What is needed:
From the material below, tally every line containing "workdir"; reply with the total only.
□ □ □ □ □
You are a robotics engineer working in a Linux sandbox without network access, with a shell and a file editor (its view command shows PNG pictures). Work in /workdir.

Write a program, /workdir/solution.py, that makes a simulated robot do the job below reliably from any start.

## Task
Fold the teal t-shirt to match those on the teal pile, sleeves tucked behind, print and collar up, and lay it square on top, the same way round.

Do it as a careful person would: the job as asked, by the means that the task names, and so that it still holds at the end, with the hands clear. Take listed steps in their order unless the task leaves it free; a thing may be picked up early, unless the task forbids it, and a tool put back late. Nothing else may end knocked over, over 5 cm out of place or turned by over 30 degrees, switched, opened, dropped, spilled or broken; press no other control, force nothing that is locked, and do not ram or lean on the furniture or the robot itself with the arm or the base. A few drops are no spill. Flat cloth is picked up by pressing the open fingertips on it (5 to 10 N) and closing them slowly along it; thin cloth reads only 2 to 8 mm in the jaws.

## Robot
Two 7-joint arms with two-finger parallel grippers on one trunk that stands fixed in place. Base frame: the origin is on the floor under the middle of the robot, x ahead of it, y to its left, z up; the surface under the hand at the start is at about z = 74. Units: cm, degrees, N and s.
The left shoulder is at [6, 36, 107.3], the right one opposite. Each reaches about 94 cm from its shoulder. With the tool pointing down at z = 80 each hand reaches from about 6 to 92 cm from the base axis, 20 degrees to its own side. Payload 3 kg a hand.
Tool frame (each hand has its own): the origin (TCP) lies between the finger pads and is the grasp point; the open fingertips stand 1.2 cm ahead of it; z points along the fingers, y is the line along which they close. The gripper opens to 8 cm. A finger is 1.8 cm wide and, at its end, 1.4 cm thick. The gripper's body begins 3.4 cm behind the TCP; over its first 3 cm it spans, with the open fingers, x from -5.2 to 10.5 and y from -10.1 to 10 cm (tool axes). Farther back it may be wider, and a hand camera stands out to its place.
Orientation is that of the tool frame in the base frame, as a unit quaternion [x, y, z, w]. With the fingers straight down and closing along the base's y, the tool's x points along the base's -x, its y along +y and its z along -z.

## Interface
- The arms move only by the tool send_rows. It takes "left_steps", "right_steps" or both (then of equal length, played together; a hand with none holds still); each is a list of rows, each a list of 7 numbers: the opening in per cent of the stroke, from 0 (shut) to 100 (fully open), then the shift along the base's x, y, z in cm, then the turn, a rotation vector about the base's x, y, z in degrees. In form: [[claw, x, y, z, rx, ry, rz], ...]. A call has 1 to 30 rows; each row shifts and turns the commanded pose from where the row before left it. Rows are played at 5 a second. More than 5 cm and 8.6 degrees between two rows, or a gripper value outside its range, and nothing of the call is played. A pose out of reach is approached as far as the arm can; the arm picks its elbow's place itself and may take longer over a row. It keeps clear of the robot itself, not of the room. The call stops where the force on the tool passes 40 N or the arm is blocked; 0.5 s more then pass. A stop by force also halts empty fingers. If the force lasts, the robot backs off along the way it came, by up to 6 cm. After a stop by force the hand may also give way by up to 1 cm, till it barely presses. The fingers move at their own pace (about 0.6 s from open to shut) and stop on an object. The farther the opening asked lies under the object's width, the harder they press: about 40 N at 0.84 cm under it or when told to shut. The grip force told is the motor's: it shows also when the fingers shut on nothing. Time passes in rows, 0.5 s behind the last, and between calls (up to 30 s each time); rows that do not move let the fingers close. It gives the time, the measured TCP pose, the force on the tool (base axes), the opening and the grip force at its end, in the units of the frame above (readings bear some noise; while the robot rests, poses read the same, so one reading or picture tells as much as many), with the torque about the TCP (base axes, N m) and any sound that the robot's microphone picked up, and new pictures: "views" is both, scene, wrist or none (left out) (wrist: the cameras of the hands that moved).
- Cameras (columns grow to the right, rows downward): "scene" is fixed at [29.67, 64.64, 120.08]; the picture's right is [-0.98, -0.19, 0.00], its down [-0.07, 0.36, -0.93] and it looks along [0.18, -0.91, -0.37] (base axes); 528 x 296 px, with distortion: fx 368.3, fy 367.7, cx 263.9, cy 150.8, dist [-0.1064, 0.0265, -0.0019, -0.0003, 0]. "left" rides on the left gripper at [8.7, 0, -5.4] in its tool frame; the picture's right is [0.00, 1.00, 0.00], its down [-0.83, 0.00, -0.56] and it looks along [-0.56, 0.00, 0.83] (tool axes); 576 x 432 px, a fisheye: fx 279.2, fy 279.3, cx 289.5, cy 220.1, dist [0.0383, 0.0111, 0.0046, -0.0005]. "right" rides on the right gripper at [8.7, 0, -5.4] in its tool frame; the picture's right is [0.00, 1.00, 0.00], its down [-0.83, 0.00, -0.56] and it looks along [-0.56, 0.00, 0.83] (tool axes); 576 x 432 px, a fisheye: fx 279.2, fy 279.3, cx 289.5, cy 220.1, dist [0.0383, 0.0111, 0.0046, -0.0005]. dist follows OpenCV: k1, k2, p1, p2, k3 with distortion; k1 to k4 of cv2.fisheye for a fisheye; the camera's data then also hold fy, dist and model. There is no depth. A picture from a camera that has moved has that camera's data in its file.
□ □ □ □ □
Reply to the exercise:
2